The Conscientious Scientist

Maria Konnikova provides background on the star of Sunday's MHB:

Richard P. Feynman was the physicist who could, it seems, also be anything else he chose to be: a musician (who played the frigideira in a Brazilian samba group and even performed during Carnaval), a composer (who co-wrote and performed music to an award-winning modern ballet), an artist (who, as Ofey, had a one-man show), a specialist on Mayan hieroglyphics (who lectured on the codexes of the ancients and could spot a fake before the experts themselves)—and most of all, always, a profound thinker, who wondered not only about the world around him but about the him the world was around. Who not only wondered why, but then immediately, why he wondered why, and then, why he wondered that. How did his mind work?

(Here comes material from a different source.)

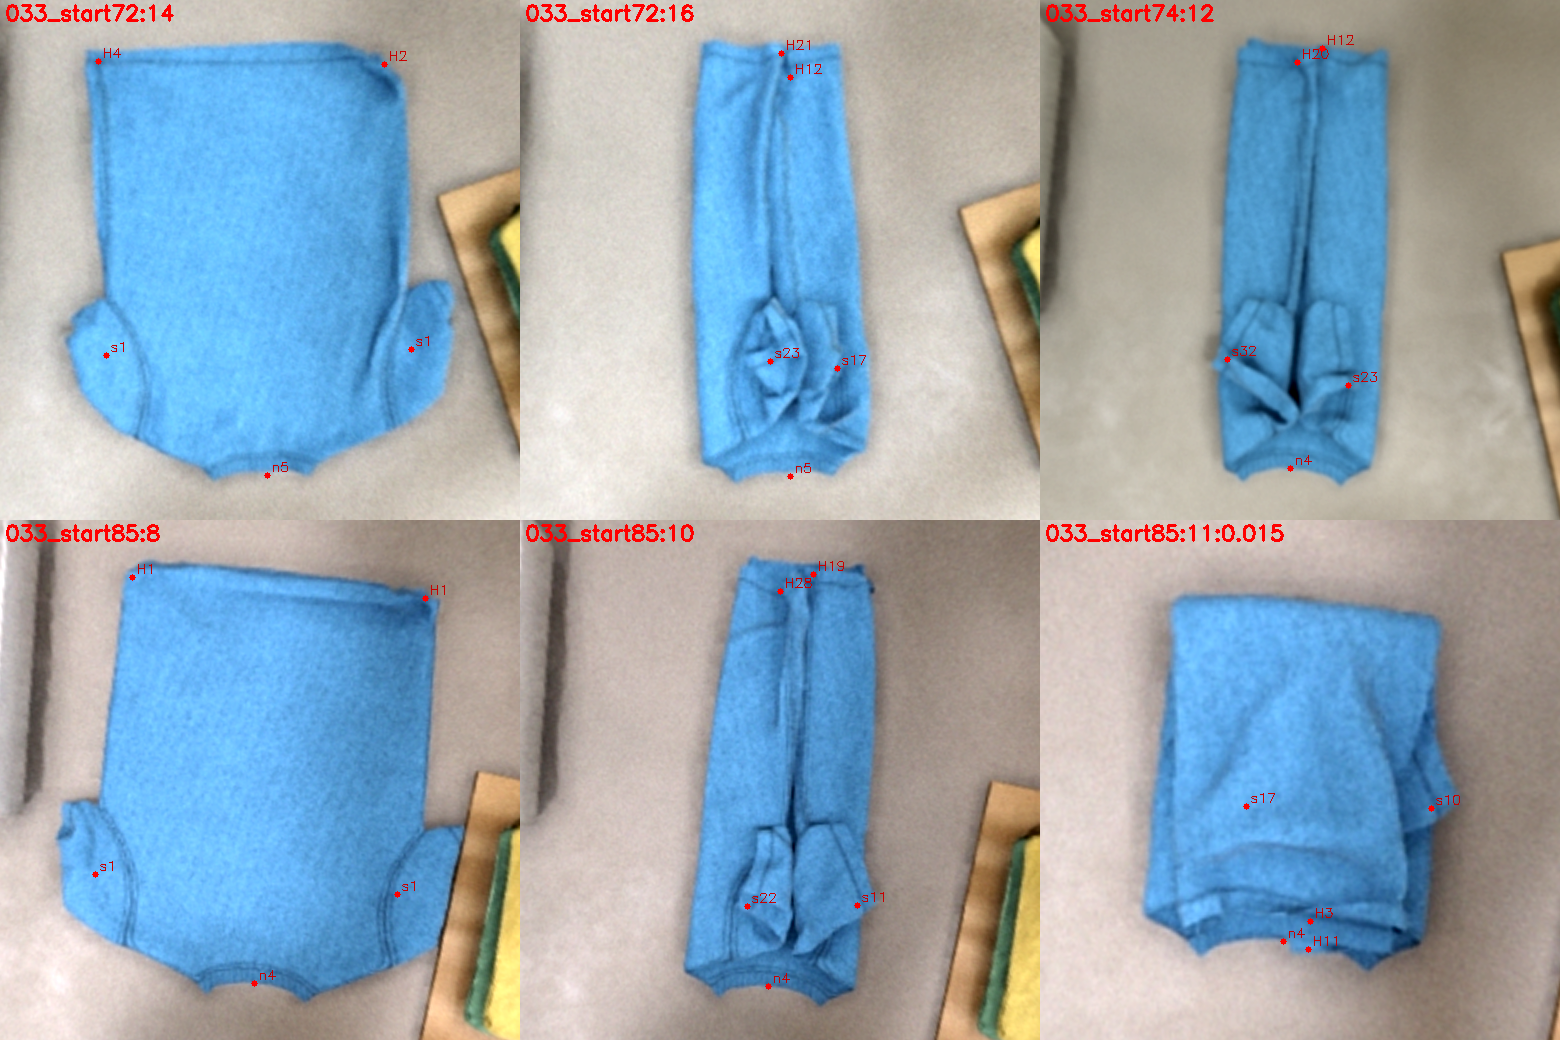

How did it get to wherever it traveled, and could he find a way to trace it?

Just in case your own self-esteem wasn't a little wobbly already. A reader echoes Feynman's wonderment:

 In Judeo-Christian religions the belief is that God provides some form of stopping point, where the questions end.  When I was a five-year old, I learned that you could ask the question “Why” to the answer to any query that you posed your parents.  After several layers of “Why,” my mother would answer, “Because God said so,” implying the end of the conversation. 

But ultimately, my father gave the wisest answer:  “I don’t know but go look it up.”  If I couldn’t find the answer in a book (this is long before Google), he responded: “Then you’ll have to find the answer yourself.  And that answer will create more questions. And you will have to be happy in that search.”